Family size in the US peaked between 1860 and 1920 because infant mortality rates were declining while large families were still valued, according to Northern Kentucky University sociologist Joan Ferrante’s 1992 book Sociology: A Global Perspective.

From 1920, large American families began to dwindle. Ferrante says that American women stopped having many kids at that point due to industrialization, which created work for women outside the home and transformed children into economic liabilities rather than assets; the more kids in a family, the harder it was for a mother to go out and work.  

In post-industrial America, the public perception of women changed. They went from being perceived as gentle, sentimental, and intellectually inferior to men, to being recognized as legally equal humans just as capable of voting, working, and aspiring to greatness beyond the home. Now, like men, women are “sent out into the world” to “ask for its smiles and favors.” Since gaining the world’s favors isn’t easy, there’s less time for kids and families have dwindled.

Women, Ferrante writes, began to consider their personal advancement in a new society, and that of their children.
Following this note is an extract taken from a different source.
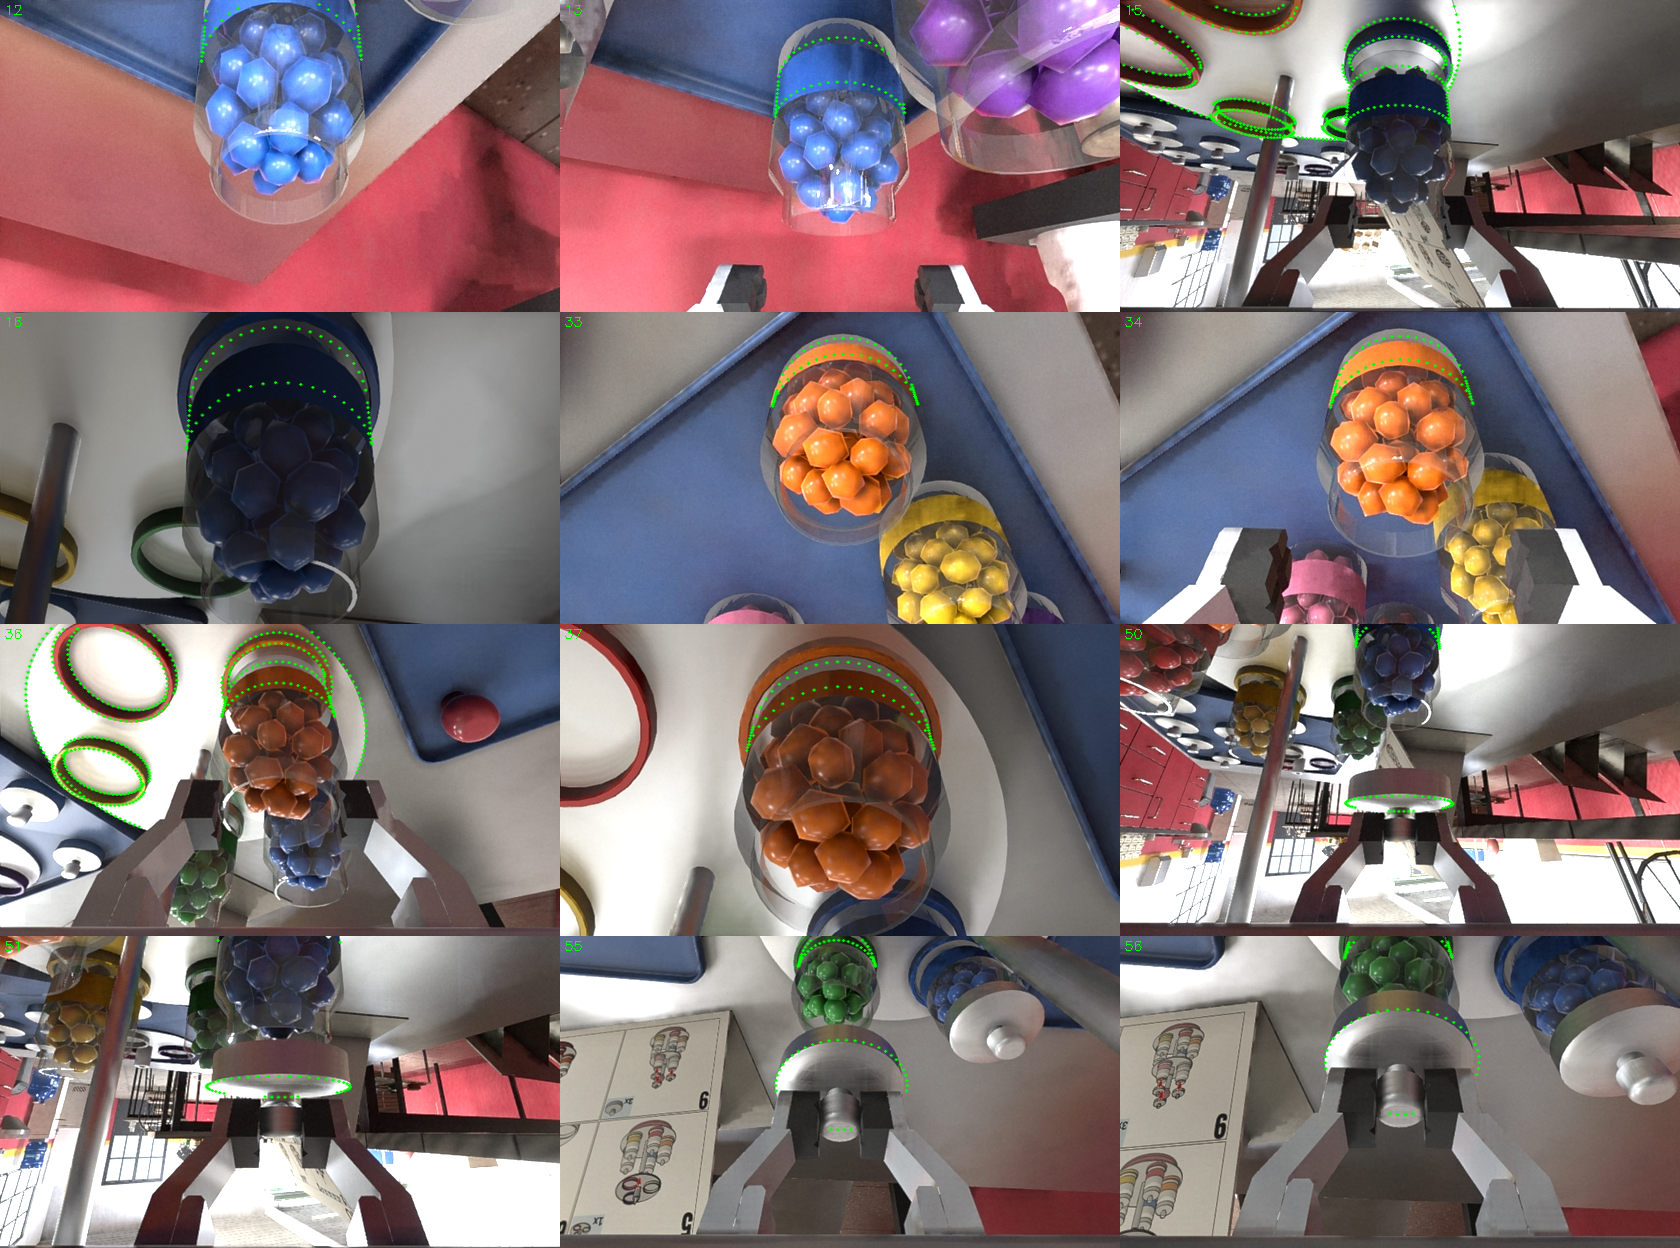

They became more strategic about childbirth. “Not only did the number of children born in the average family decrease, but the average age at which women had their last child decreased,”says the sociologist. “The mother’s median age at the time of her last child’s birth was 40 in 1850; by 1940 it had fallen to 27.3.”

By the mid-20th century, families with only one or two kids were the norm. In 1980, less than 0.5% of all households had eight or more children; that category thus ceases to appear on our chart above. In 2000, the six-child household disappeared. Meanwhile, households with two kids grew increasingly popular from 1920 on and remain common.

But things change, as the data show. Perhaps when the machine revolution begins in earnest and there are few jobs left for anyone, Americans with nowhere to go and nothing to do will have large families again and not worry about the expense.